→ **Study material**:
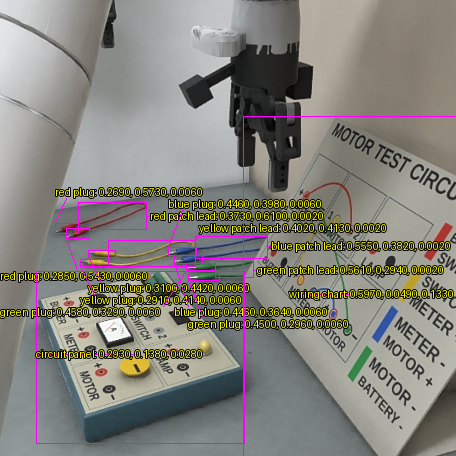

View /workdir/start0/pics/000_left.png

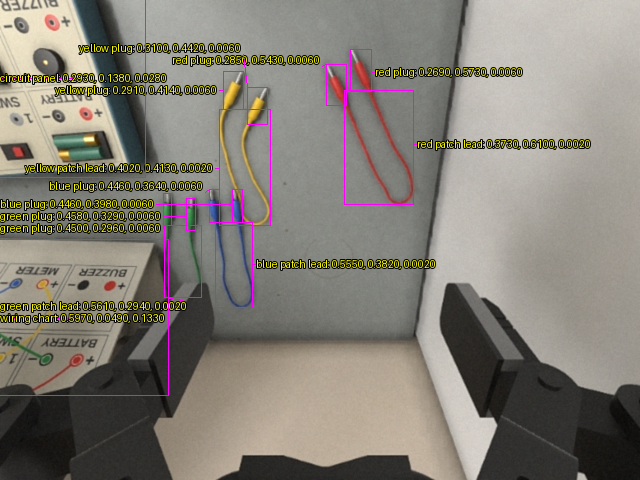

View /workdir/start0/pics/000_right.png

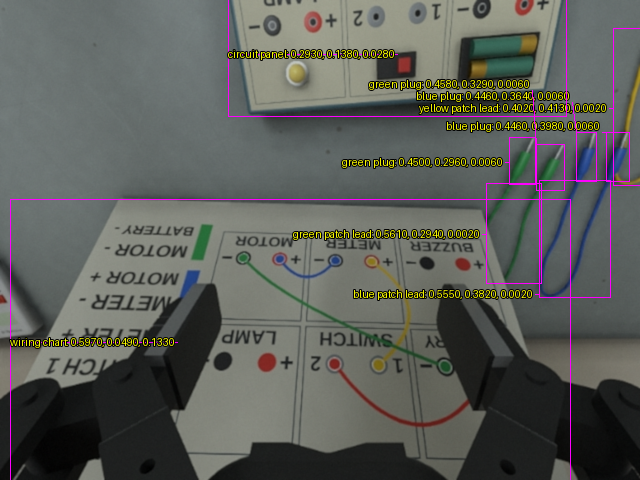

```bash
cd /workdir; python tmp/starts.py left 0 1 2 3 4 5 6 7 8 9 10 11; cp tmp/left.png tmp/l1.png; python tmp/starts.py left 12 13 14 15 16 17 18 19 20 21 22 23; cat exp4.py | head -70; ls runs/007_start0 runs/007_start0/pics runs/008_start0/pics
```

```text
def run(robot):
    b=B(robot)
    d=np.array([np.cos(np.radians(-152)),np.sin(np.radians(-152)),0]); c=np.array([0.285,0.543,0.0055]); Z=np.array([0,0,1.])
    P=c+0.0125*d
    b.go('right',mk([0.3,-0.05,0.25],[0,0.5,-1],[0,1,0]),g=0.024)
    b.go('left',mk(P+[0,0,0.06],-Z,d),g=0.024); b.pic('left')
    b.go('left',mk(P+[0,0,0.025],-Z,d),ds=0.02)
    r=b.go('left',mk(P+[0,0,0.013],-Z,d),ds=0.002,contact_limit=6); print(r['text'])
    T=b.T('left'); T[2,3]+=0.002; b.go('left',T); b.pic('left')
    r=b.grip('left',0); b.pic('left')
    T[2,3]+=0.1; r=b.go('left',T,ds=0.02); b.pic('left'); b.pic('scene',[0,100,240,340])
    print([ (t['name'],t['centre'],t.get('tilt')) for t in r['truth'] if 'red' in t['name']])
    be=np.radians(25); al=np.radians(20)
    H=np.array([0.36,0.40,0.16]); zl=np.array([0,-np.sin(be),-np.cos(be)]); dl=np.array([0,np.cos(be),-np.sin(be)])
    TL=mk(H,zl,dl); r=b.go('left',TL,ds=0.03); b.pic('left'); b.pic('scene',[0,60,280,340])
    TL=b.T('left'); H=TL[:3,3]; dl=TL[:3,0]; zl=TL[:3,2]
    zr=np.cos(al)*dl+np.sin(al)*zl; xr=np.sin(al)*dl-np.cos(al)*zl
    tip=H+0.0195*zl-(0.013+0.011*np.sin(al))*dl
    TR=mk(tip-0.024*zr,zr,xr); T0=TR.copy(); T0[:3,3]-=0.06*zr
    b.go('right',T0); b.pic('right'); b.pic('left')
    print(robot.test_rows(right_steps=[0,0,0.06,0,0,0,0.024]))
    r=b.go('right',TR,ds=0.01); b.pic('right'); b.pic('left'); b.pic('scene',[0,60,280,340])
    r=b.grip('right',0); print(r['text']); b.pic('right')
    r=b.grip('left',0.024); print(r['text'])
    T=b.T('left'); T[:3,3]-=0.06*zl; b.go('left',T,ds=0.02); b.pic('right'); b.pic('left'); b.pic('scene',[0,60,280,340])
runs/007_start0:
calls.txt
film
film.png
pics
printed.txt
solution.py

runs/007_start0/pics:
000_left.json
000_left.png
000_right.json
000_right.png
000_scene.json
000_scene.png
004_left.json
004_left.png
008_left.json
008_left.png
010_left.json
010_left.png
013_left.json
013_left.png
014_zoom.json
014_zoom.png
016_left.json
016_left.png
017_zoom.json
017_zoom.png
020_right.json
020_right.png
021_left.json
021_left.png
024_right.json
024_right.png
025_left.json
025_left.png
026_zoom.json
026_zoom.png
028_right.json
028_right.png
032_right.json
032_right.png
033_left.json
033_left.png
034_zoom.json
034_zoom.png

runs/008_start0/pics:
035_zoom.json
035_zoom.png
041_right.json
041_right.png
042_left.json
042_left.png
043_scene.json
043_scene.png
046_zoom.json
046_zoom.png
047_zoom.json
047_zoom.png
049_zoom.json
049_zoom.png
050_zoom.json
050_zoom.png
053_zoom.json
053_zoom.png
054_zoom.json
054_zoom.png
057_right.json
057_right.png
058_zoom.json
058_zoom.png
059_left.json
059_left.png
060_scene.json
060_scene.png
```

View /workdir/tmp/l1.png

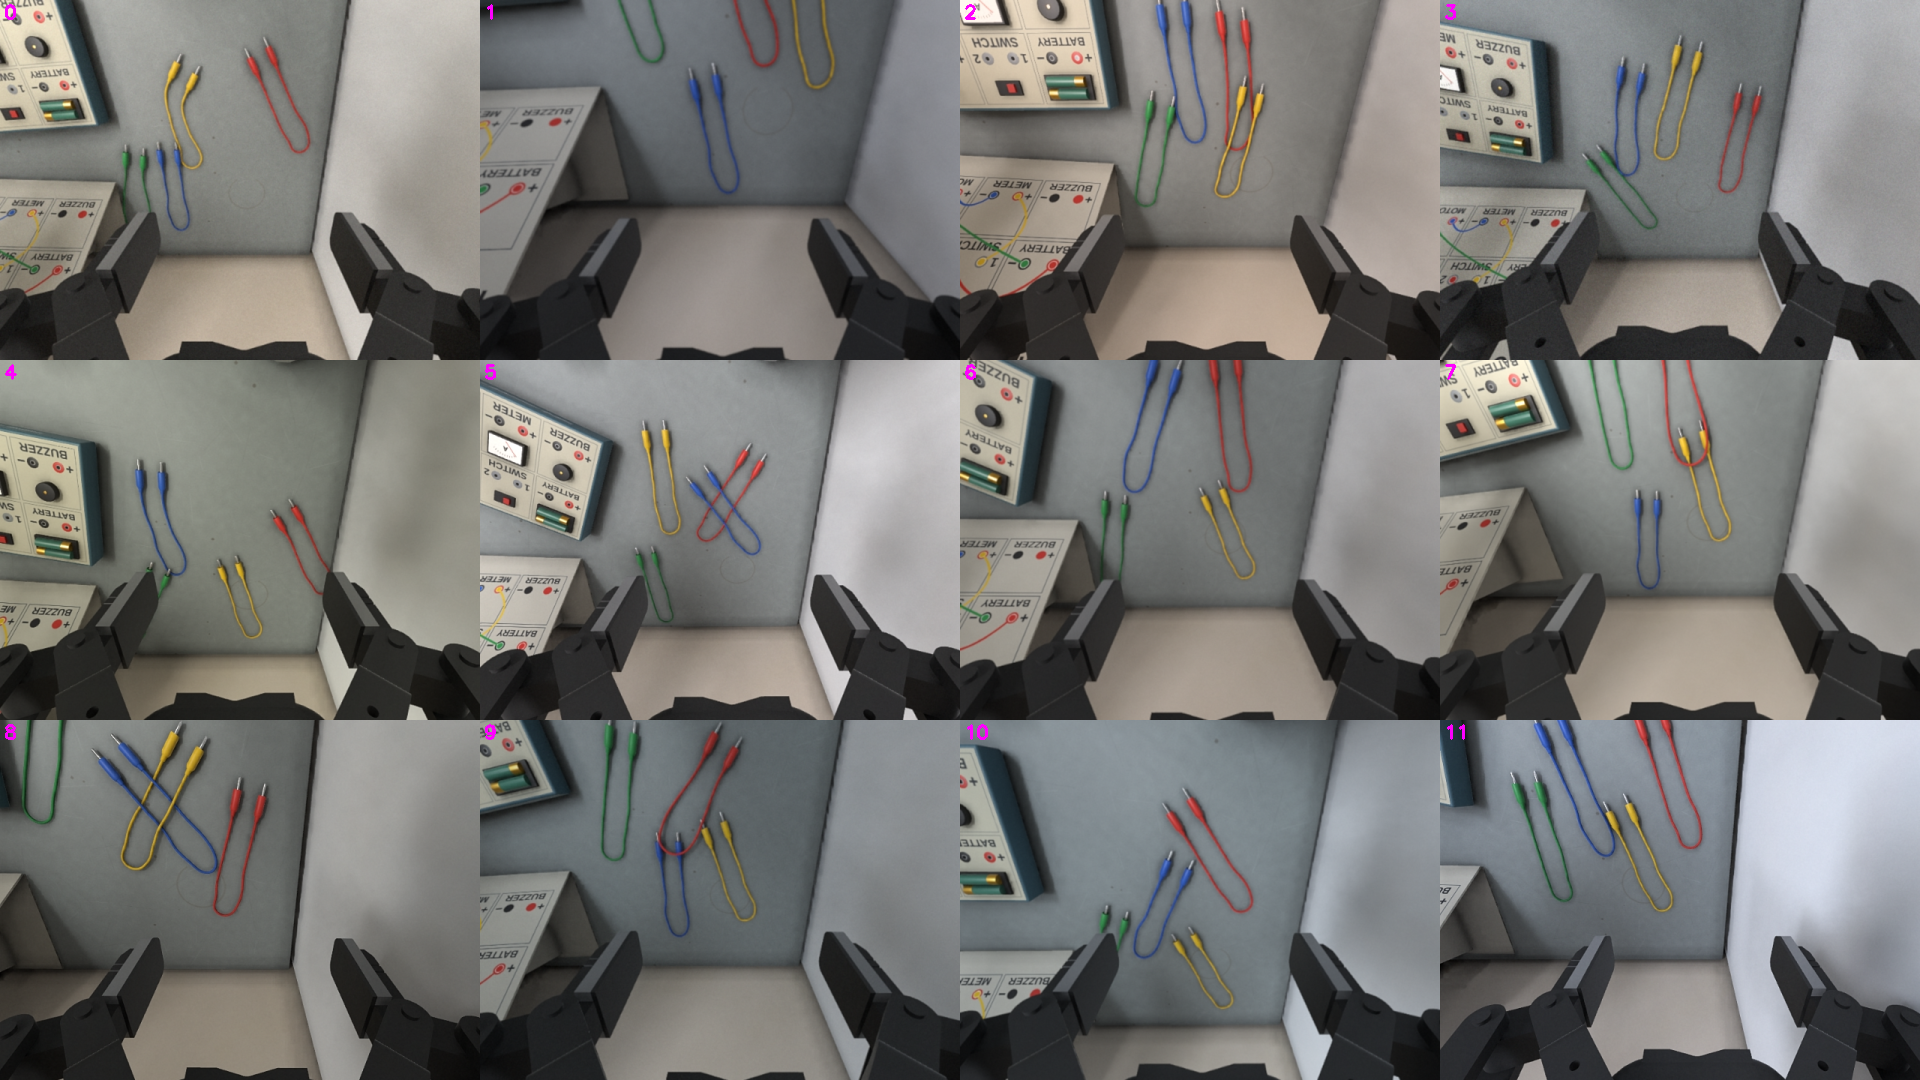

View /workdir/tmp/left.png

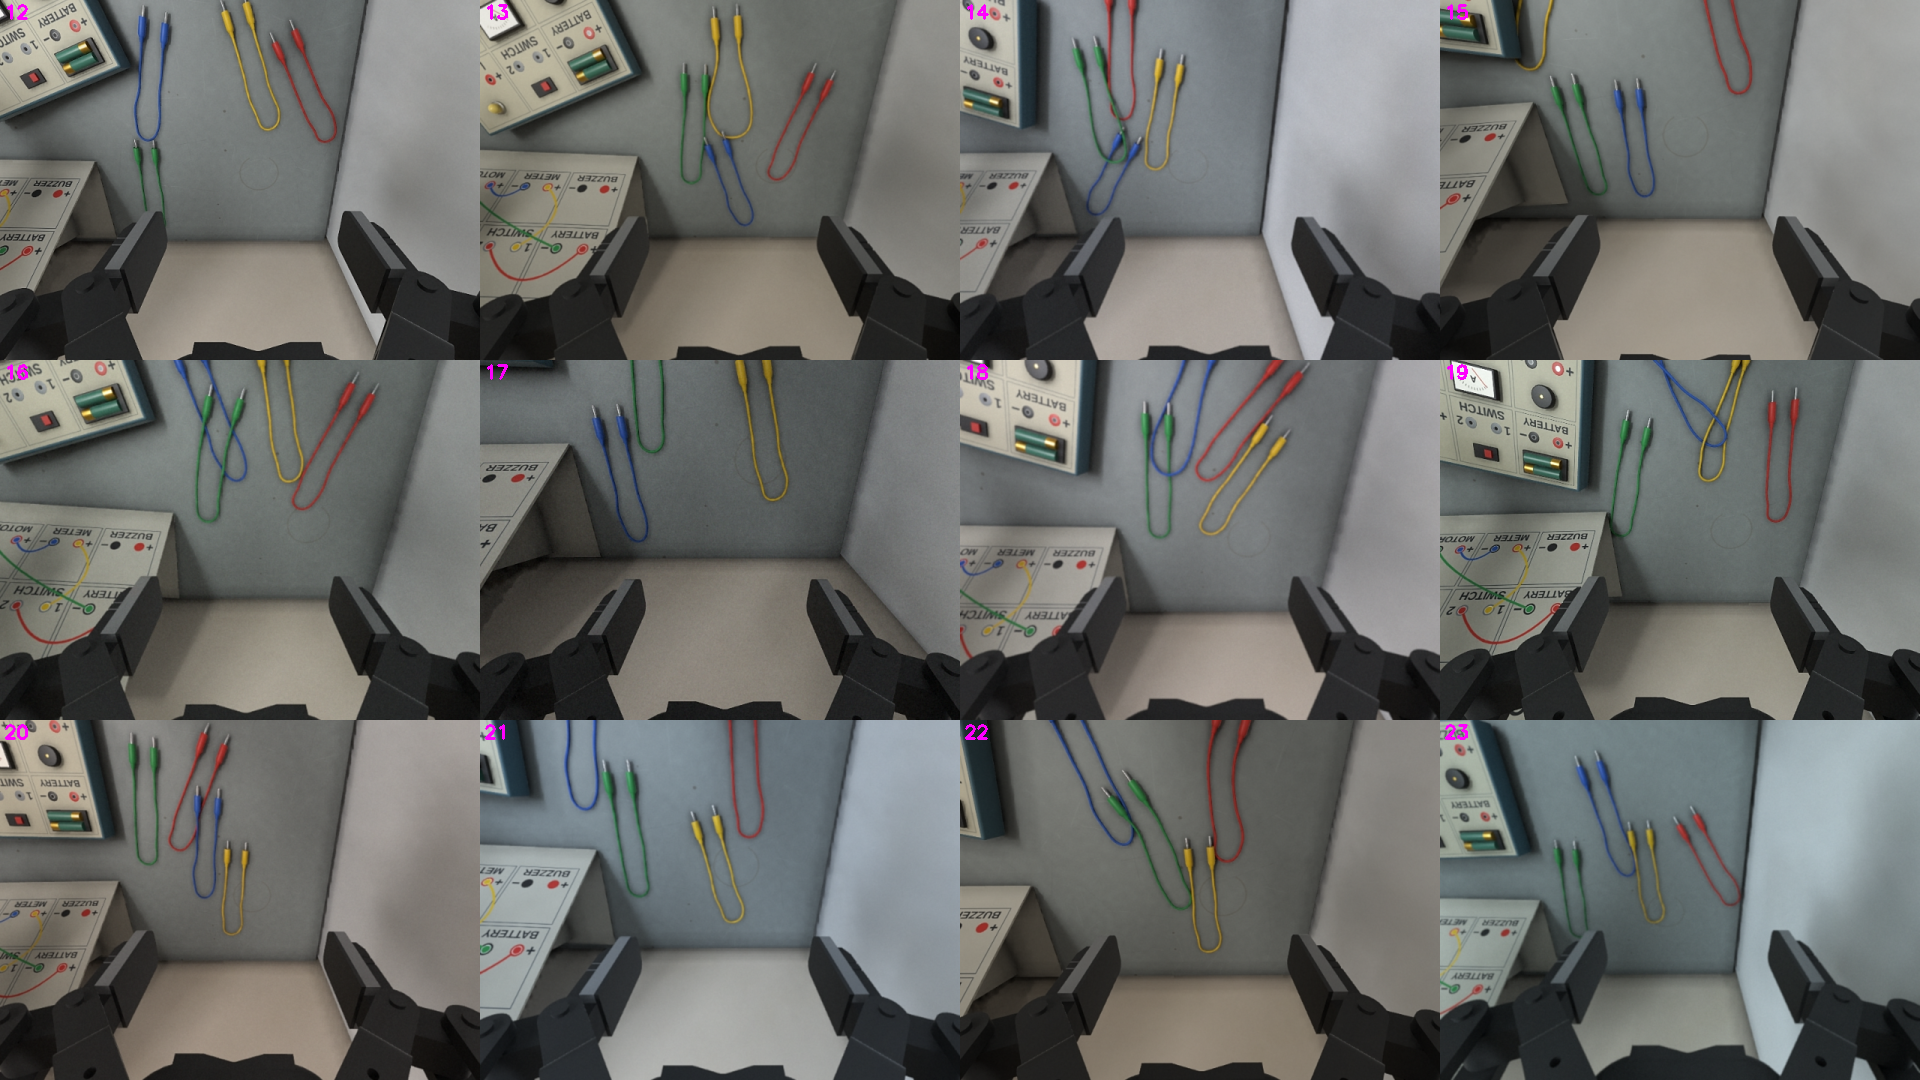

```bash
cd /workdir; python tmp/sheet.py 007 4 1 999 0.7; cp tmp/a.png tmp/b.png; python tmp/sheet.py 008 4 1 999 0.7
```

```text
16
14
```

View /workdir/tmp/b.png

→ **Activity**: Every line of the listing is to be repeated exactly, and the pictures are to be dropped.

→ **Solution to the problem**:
View /workdir/start0/pics/000_left.png


View /workdir/start0/pics/000_right.png


```bash
cd /workdir; python tmp/starts.py left 0 1 2 3 4 5 6 7 8 9 10 11; cp tmp/left.png tmp/l1.png; python tmp/starts.py left 12 13 14 15 16 17 18 19 20 21 22 23; cat exp4.py | head -70; ls runs/007_start0 runs/007_start0/pics runs/008_start0/pics
```

```text
def run(robot):
    b=B(robot)
    d=np.array([np.cos(np.radians(-152)),np.sin(np.radians(-152)),0]); c=np.array([0.285,0.543,0.0055]); Z=np.array([0,0,1.])
    P=c+0.0125*d
    b.go('right',mk([0.3,-0.05,0.25],[0,0.5,-1],[0,1,0]),g=0.024)
    b.go('left',mk(P+[0,0,0.06],-Z,d),g=0.024); b.pic('left')
    b.go('left',mk(P+[0,0,0.025],-Z,d),ds=0.02)
    r=b.go('left',mk(P+[0,0,0.013],-Z,d),ds=0.002,contact_limit=6); print(r['text'])
    T=b.T('left'); T[2,3]+=0.002; b.go('left',T); b.pic('left')
    r=b.grip('left',0); b.pic('left')
    T[2,3]+=0.1; r=b.go('left',T,ds=0.02); b.pic('left'); b.pic('scene',[0,100,240,340])
    print([ (t['name'],t['centre'],t.get('tilt')) for t in r['truth'] if 'red' in t['name']])
    be=np.radians(25); al=np.radians(20)
    H=np.array([0.36,0.40,0.16]); zl=np.array([0,-np.sin(be),-np.cos(be)]); dl=np.array([0,np.cos(be),-np.sin(be)])
    TL=mk(H,zl,dl); r=b.go('left',TL,ds=0.03); b.pic('left'); b.pic('scene',[0,60,280,340])
    TL=b.T('left'); H=TL[:3,3]; dl=TL[:3,0]; zl=TL[:3,2]
    zr=np.cos(al)*dl+np.sin(al)*zl; xr=np.sin(al)*dl-np.cos(al)*zl
    tip=H+0.0195*zl-(0.013+0.011*np.sin(al))*dl
    TR=mk(tip-0.024*zr,zr,xr); T0=TR.copy(); T0[:3,3]-=0.06*zr
    b.go('right',T0); b.pic('right'); b.pic('left')
    print(robot.test_rows(right_steps=[0,0,0.06,0,0,0,0.024]))
    r=b.go('right',TR,ds=0.01); b.pic('right'); b.pic('left'); b.pic('scene',[0,60,280,340])
    r=b.grip('right',0); print(r['text']); b.pic('right')
    r=b.grip('left',0.024); print(r['text'])
    T=b.T('left'); T[:3,3]-=0.06*zl; b.go('left',T,ds=0.02); b.pic('right'); b.pic('left'); b.pic('scene',[0,60,280,340])
runs/007_start0:
calls.txt
film
film.png
pics
printed.txt
solution.py

runs/007_start0/pics:
000_left.json
000_left.png
000_right.json
000_right.png
000_scene.json
000_scene.png
004_left.json
004_left.png
008_left.json
008_left.png
010_left.json
010_left.png
013_left.json
013_left.png
014_zoom.json
014_zoom.png
016_left.json
016_left.png
017_zoom.json
017_zoom.png
020_right.json
020_right.png
021_left.json
021_left.png
024_right.json
024_right.png
025_left.json
025_left.png
026_zoom.json
026_zoom.png
028_right.json
028_right.png
032_right.json
032_right.png
033_left.json
033_left.png
034_zoom.json
034_zoom.png

runs/008_start0/pics:
035_zoom.json
035_zoom.png
041_right.json
041_right.png
042_left.json
042_left.png
043_scene.json
043_scene.png
046_zoom.json
046_zoom.png
047_zoom.json
047_zoom.png
049_zoom.json
049_zoom.png
050_zoom.json
050_zoom.png
053_zoom.json
053_zoom.png
054_zoom.json
054_zoom.png
057_right.json
057_right.png
058_zoom.json
058_zoom.png
059_left.json
059_left.png
060_scene.json
060_scene.png
```

View /workdir/tmp/l1.png


View /workdir/tmp/left.png


```bash
cd /workdir; python tmp/sheet.py 007 4 1 999 0.7; cp tmp/a.png tmp/b.png; python tmp/sheet.py 008 4 1 999 0.7
```

```text
16
14
```

View /workdir/tmp/b.png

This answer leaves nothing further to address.